Graph on the Cartesian plane of a circle obtained from three points with its standard form equation. Example 3. — Graph of the circle on the plane

Calculate the equation of the circle passing through the three points (0, 5) (5, 0) and (-5, 0).

Results

Standard form

$$ x^2 + y^2 = 25 $$

General form

$$ x^2 + y^2 - 25 = 0 $$

Center: $ C (0, 0) $

Radius: $ r = 5 $

Step-by-step resolution

1. Set up the system of equations.

The general form of the circle is:

$$ x^2 + y^2 + Dx + Ey + F = 0 $$

We evaluate each given point $ (x, y) $ in the equation:

$ P_{1}\left(5, 0\right): 5^2 + 0^2 + 5D + F = 0 $

$ P_{2}\left(0, 5\right): 0^2 + 5^2 + 5E + F = 0 $

$ P_{3}\left(-5, 0\right): \left(-5\right)^2 + 0^2 - 5D + F = 0 $

By simplifying and rearranging, we get the following system of 3 equations:

$$ \begin{cases} 5D + F = -25 \\ 5E + F = -25 \\ - 5D + F = -25 \end{cases} $$

2. Solve the linear system (Cramer's rule).
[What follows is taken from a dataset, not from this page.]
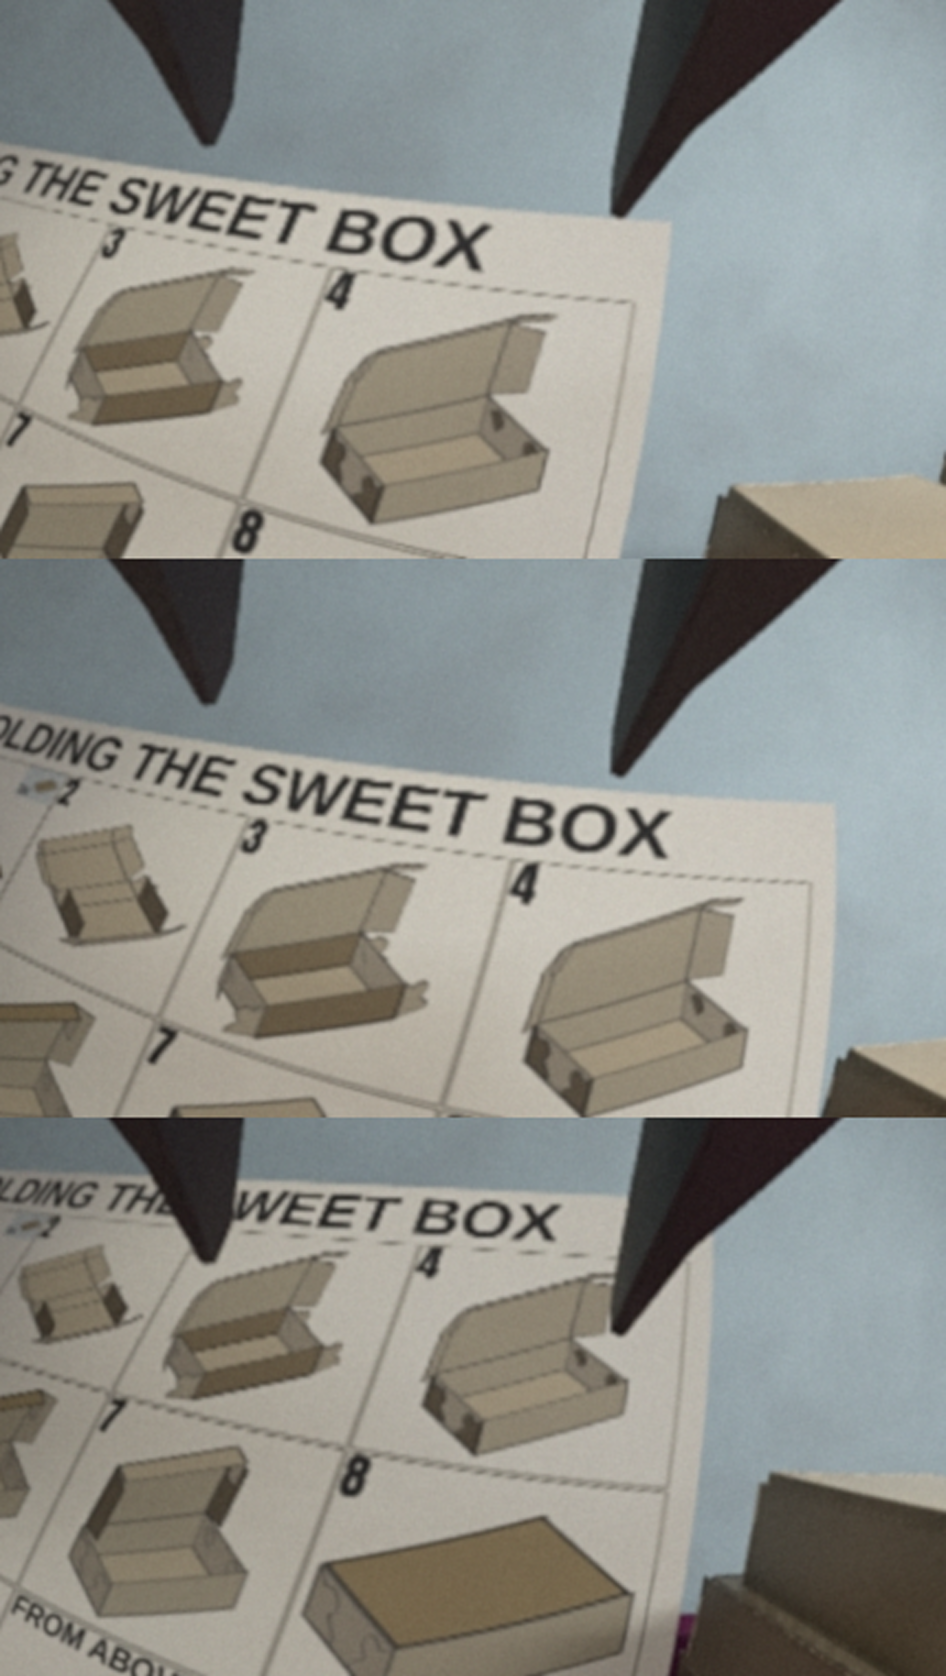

We calculate the main determinant ($ \Delta $) of the coefficients:

$$ \Delta = \begin{vmatrix} 5 & 0 & 1 \\ 0 & 5 & 1 \\ -5 & 0 & 1 \end{vmatrix} = 50 $$

We calculate the determinants for each variable by replacing the corresponding column with the constant terms (-25, -25, -25):

$$ \Delta D = \begin{vmatrix} -25 & 0 & 1 \\ -25 & 5 & 1 \\ -25 & 0 & 1 \end{vmatrix} = 0 \\[1em] \Delta E = \begin{vmatrix} 5 & -25 & 1 \\ 0 & -25 & 1 \\ -5 & -25 & 1 \end{vmatrix} = 0 \\[1em] \Delta F = \begin{vmatrix} 5 & 0 & -25 \\ 0 & 5 & -25 \\ -5 & 0 & -25 \end{vmatrix} = -1250 $$

We divide each determinant by $ \Delta $ to get the coefficients:

$$ D = \dfrac{\Delta D}{\Delta} = \dfrac{0}{50} = 0 \\[1em] E = \dfrac{\Delta E}{\Delta} = \dfrac{0}{50} = 0 \\[1em] F = \dfrac{\Delta F}{\Delta} = \dfrac{-1250}{50} = -25 $$

3. Determine the general form, the center, and the radius.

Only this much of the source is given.